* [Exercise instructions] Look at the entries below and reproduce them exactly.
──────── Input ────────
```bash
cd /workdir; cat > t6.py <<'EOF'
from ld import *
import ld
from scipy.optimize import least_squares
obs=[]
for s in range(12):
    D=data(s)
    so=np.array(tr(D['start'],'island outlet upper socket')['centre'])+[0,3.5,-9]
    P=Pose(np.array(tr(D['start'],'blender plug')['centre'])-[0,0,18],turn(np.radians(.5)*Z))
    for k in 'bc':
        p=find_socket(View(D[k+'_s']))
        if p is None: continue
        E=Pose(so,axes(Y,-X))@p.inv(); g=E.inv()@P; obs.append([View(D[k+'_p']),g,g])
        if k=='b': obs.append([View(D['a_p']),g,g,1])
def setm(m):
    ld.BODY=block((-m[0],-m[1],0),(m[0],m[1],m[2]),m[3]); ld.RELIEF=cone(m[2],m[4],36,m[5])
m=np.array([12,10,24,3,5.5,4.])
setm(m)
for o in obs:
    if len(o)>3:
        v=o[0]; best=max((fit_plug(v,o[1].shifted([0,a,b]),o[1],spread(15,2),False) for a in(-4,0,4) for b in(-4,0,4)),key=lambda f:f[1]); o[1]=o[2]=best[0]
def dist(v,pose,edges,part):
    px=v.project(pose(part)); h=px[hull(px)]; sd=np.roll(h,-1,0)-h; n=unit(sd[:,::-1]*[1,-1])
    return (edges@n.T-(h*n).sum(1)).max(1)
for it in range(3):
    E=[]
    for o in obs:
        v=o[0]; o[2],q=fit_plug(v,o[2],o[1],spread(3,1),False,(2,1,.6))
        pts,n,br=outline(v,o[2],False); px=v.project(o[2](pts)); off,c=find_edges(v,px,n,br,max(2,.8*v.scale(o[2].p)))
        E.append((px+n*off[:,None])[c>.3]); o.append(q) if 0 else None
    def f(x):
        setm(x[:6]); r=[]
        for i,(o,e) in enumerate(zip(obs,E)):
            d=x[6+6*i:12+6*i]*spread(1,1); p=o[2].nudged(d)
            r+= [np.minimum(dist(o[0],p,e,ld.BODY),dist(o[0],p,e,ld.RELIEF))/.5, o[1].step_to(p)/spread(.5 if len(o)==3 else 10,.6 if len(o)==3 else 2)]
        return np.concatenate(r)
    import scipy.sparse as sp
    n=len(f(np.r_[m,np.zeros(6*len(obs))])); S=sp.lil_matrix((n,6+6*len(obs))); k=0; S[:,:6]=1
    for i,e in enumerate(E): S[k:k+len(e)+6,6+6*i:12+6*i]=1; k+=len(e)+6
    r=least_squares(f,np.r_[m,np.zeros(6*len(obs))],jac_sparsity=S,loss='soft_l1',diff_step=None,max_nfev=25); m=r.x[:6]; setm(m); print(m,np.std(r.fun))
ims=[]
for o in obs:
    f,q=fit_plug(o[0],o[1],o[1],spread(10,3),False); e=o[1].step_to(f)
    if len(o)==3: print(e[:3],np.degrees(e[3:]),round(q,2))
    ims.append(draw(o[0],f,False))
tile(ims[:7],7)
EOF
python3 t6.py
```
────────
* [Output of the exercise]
```bash
cd /workdir; cat > t6.py <<'EOF'
from ld import *
import ld
from scipy.optimize import least_squares
obs=[]
for s in range(12):
    D=data(s)
    so=np.array(tr(D['start'],'island outlet upper socket')['centre'])+[0,3.5,-9]
    P=Pose(np.array(tr(D['start'],'blender plug')['centre'])-[0,0,18],turn(np.radians(.5)*Z))
    for k in 'bc':
        p=find_socket(View(D[k+'_s']))
        if p is None: continue
        E=Pose(so,axes(Y,-X))@p.inv(); g=E.inv()@P; obs.append([View(D[k+'_p']),g,g])
        if k=='b': obs.append([View(D['a_p']),g,g,1])
def setm(m):
    ld.BODY=block((-m[0],-m[1],0),(m[0],m[1],m[2]),m[3]); ld.RELIEF=cone(m[2],m[4],36,m[5])
m=np.array([12,10,24,3,5.5,4.])
setm(m)
for o in obs:
    if len(o)>3:
        v=o[0]; best=max((fit_plug(v,o[1].shifted([0,a,b]),o[1],spread(15,2),False) for a in(-4,0,4) for b in(-4,0,4)),key=lambda f:f[1]); o[1]=o[2]=best[0]
def dist(v,pose,edges,part):
    px=v.project(pose(part)); h=px[hull(px)]; sd=np.roll(h,-1,0)-h; n=unit(sd[:,::-1]*[1,-1])
    return (edges@n.T-(h*n).sum(1)).max(1)
for it in range(3):
    E=[]
    for o in obs:
        v=o[0]; o[2],q=fit_plug(v,o[2],o[1],spread(3,1),False,(2,1,.6))
        pts,n,br=outline(v,o[2],False); px=v.project(o[2](pts)); off,c=find_edges(v,px,n,br,max(2,.8*v.scale(o[2].p)))
        E.append((px+n*off[:,None])[c>.3]); o.append(q) if 0 else None
    def f(x):
        setm(x[:6]); r=[]
        for i,(o,e) in enumerate(zip(obs,E)):
            d=x[6+6*i:12+6*i]*spread(1,1); p=o[2].nudged(d)
            r+= [np.minimum(dist(o[0],p,e,ld.BODY),dist(o[0],p,e,ld.RELIEF))/.5, o[1].step_to(p)/spread(.5 if len(o)==3 else 10,.6 if len(o)==3 else 2)]
        return np.concatenate(r)
    import scipy.sparse as sp
    n=len(f(np.r_[m,np.zeros(6*len(obs))])); S=sp.lil_matrix((n,6+6*len(obs))); k=0; S[:,:6]=1
    for i,e in enumerate(E): S[k:k+len(e)+6,6+6*i:12+6*i]=1; k+=len(e)+6
    r=least_squares(f,np.r_[m,np.zeros(6*len(obs))],jac_sparsity=S,loss='soft_l1',diff_step=None,max_nfev=25); m=r.x[:6]; setm(m); print(m,np.std(r.fun))
ims=[]
for o in obs:
    f,q=fit_plug(o[0],o[1],o[1],spread(10,3),False); e=o[1].step_to(f)
    if len(o)==3: print(e[:3],np.degrees(e[3:]),round(q,2))
    ims.append(draw(o[0],f,False))
tile(ims[:7],7)
EOF
python3 t6.py
```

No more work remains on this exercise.